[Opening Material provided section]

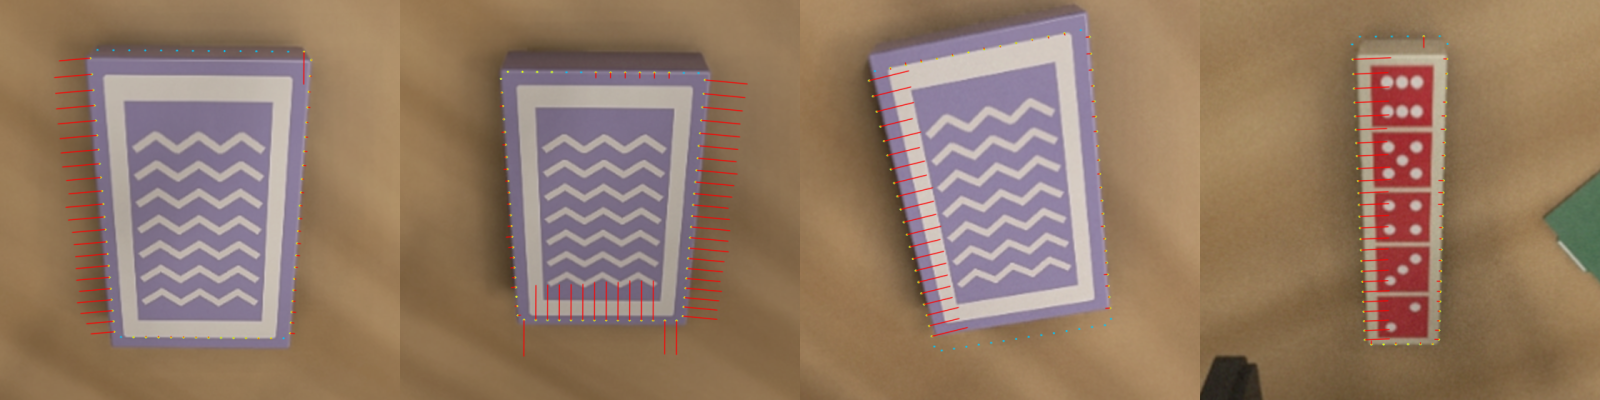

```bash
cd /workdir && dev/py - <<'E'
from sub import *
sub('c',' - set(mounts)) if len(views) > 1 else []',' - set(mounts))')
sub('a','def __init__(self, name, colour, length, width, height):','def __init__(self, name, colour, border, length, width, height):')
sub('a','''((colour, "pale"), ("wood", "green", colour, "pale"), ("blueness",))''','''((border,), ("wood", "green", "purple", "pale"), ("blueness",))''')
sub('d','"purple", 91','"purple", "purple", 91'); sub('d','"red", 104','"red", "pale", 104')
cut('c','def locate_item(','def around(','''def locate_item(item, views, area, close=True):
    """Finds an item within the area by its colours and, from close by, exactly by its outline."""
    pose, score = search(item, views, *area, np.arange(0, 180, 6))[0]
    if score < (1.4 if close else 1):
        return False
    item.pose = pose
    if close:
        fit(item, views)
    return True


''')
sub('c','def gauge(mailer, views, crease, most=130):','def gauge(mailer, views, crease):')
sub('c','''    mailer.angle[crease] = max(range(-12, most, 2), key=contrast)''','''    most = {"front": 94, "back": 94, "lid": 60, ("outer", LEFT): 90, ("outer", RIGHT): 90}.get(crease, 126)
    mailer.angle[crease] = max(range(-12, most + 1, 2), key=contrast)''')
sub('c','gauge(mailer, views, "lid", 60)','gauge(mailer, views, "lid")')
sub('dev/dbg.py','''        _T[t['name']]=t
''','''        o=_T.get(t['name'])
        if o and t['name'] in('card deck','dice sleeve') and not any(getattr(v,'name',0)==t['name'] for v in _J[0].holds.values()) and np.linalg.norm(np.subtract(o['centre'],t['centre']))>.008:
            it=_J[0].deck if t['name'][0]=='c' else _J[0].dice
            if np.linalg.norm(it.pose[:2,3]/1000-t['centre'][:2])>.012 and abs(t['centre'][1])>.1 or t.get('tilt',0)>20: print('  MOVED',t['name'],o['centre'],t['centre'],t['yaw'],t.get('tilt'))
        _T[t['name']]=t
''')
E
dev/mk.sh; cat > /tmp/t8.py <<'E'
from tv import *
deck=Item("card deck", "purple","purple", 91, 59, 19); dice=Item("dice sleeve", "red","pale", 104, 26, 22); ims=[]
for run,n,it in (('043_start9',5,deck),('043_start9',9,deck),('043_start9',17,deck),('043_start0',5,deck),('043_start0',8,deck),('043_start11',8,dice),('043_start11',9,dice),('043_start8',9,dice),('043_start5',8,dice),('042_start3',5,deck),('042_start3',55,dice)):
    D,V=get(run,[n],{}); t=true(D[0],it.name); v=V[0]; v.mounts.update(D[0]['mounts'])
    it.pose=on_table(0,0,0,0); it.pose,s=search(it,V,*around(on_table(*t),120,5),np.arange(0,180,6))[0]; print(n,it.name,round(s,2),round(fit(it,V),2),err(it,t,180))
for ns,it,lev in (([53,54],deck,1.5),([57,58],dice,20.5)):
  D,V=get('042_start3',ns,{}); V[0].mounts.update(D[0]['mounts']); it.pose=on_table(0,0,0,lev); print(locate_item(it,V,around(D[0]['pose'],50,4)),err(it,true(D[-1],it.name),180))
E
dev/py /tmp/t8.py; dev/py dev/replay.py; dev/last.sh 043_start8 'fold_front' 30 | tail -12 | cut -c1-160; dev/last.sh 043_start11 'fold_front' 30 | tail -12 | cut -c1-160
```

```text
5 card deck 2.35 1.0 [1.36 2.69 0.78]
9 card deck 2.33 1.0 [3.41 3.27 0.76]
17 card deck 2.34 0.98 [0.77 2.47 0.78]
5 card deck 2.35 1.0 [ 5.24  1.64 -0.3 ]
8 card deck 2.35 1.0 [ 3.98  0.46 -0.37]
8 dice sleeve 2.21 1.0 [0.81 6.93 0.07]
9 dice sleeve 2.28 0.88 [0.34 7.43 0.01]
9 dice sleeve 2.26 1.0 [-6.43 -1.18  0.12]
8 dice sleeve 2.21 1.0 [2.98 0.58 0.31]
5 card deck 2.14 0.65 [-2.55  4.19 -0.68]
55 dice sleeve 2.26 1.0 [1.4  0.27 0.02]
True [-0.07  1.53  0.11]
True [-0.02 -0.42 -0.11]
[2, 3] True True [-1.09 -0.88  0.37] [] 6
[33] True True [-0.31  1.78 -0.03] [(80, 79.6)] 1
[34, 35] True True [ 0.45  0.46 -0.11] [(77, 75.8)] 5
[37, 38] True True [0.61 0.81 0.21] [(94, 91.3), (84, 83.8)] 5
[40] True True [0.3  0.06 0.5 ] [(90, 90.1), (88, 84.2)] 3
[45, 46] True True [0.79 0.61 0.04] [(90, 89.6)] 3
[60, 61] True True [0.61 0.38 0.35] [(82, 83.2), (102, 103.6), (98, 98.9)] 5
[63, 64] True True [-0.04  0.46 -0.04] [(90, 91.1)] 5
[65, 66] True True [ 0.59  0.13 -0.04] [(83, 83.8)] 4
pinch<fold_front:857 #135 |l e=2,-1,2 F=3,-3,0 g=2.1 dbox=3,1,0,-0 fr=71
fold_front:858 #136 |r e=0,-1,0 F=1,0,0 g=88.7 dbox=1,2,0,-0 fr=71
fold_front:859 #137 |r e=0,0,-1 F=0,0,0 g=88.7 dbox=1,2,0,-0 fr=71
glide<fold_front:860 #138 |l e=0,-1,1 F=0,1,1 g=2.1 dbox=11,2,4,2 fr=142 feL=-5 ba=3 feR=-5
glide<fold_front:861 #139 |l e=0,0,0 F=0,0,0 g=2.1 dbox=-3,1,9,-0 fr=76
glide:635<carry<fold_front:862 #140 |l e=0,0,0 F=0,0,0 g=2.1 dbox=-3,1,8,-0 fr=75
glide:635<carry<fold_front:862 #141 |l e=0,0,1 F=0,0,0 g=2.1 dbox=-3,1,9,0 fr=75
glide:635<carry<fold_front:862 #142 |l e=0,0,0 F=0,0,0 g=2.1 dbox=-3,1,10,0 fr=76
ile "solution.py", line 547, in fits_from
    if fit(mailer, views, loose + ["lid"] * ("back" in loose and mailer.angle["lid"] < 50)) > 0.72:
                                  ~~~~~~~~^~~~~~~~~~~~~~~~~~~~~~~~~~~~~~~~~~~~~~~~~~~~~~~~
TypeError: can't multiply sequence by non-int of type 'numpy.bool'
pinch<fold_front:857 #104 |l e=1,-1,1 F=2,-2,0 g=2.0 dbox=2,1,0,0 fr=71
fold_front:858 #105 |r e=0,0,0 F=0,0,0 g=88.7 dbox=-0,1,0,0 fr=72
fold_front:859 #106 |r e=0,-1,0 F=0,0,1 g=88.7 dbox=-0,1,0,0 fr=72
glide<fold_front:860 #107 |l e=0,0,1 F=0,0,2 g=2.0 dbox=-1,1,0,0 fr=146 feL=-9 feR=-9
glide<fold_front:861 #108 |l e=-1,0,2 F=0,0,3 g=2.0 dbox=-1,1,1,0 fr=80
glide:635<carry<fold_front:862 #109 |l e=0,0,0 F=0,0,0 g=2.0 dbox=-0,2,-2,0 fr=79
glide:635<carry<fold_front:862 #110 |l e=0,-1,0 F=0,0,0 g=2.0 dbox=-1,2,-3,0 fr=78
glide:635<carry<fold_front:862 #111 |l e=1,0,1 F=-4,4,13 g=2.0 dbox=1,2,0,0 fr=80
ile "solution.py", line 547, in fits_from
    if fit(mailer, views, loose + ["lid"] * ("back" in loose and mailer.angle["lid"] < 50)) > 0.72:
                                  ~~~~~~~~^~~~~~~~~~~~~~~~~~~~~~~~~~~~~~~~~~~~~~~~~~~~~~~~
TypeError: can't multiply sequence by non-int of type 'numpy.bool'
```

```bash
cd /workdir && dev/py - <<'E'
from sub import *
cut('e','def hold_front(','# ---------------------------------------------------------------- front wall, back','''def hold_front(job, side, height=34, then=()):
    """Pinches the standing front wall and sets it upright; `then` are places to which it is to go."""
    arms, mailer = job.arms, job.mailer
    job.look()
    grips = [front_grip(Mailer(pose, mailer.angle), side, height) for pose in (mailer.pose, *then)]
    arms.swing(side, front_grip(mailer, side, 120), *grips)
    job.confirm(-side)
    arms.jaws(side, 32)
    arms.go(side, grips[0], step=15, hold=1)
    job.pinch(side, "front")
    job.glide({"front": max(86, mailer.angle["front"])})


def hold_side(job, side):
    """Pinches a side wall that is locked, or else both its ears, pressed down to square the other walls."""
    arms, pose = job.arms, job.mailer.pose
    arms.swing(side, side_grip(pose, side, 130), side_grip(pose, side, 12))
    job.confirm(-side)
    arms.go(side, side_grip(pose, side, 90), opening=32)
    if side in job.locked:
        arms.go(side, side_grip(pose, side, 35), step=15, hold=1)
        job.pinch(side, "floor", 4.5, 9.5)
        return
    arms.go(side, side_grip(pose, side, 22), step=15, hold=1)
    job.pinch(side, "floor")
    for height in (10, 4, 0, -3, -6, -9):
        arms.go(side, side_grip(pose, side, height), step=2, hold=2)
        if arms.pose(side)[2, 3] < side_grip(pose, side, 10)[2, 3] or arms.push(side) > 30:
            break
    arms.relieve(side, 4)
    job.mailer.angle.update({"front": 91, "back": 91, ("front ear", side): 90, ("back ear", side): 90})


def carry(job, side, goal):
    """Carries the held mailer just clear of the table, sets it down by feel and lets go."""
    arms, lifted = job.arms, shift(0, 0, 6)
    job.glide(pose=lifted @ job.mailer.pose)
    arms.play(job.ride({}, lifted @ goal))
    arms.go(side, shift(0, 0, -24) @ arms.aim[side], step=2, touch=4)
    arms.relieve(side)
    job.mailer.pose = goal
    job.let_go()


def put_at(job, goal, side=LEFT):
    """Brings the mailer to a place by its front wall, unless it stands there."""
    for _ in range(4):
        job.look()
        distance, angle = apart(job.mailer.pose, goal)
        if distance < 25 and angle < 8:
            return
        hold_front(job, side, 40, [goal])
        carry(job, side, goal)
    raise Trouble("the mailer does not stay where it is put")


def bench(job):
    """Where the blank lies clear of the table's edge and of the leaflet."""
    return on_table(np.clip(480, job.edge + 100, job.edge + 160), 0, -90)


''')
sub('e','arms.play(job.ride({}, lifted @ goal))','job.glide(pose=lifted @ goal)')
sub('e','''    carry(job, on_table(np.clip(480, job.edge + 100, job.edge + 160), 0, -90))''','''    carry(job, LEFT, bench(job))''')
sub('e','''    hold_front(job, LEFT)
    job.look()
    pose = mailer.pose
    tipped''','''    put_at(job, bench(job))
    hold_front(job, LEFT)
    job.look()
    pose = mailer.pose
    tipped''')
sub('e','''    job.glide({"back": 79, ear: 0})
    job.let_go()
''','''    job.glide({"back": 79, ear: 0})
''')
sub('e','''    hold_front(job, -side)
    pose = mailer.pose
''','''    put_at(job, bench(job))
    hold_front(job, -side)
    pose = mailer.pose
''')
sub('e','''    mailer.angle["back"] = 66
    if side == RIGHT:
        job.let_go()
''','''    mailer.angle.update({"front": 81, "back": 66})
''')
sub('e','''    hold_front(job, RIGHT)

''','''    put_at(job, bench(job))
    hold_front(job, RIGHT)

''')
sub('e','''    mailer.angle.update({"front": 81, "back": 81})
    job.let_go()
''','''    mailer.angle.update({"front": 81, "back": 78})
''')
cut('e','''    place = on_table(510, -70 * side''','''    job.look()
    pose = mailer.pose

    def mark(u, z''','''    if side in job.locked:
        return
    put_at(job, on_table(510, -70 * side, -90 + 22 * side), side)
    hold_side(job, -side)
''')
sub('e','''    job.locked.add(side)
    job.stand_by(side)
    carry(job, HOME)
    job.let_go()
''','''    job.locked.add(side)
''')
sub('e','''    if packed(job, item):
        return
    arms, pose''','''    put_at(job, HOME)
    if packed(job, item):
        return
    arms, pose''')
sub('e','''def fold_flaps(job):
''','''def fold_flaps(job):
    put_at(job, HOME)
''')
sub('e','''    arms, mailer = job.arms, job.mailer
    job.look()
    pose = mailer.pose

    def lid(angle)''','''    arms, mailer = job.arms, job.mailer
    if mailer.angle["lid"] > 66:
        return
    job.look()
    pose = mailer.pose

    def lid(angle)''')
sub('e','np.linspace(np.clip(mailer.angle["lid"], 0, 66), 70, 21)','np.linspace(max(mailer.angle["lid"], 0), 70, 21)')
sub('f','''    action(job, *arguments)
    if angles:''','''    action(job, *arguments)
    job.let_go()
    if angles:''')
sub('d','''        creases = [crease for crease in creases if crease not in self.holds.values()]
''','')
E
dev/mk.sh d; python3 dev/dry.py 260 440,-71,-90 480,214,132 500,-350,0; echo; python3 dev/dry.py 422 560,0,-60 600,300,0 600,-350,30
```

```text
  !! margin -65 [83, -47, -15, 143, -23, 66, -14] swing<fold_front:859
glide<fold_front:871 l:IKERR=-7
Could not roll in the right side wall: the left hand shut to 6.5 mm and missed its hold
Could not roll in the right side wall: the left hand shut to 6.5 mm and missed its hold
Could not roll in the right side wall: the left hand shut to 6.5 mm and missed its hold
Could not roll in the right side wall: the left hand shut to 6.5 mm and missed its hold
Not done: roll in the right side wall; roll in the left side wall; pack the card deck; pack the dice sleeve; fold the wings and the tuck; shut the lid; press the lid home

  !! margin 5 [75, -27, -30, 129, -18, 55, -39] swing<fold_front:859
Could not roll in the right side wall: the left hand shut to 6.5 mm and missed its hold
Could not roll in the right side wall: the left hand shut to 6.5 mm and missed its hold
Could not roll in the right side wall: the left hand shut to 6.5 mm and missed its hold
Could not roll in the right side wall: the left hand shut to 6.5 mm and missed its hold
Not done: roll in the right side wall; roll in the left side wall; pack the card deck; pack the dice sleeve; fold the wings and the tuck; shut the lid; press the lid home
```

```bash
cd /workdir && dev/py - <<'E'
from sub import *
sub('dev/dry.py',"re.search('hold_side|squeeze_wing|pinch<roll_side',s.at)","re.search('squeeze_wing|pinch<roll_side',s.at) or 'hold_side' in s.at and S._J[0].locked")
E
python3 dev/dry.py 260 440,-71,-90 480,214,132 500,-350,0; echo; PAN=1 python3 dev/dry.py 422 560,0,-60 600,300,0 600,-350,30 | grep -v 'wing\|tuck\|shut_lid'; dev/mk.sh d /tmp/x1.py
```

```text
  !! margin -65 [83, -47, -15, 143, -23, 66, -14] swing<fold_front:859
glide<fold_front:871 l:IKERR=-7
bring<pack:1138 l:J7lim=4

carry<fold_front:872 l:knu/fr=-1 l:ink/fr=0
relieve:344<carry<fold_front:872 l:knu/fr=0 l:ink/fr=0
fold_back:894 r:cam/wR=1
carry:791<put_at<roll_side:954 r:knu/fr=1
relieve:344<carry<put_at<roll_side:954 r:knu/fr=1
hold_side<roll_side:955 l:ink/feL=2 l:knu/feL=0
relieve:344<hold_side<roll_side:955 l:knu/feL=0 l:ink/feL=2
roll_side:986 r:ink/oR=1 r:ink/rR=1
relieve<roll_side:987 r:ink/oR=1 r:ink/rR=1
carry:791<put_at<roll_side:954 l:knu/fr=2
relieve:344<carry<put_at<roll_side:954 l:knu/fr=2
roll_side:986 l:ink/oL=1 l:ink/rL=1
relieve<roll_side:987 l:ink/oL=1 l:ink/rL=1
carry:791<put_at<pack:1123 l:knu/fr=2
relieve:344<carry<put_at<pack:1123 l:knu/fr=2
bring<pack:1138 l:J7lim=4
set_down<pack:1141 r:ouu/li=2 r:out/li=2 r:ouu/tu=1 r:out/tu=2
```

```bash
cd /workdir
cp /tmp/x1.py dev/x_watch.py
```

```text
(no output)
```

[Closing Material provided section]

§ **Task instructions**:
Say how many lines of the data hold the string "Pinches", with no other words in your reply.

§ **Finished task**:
2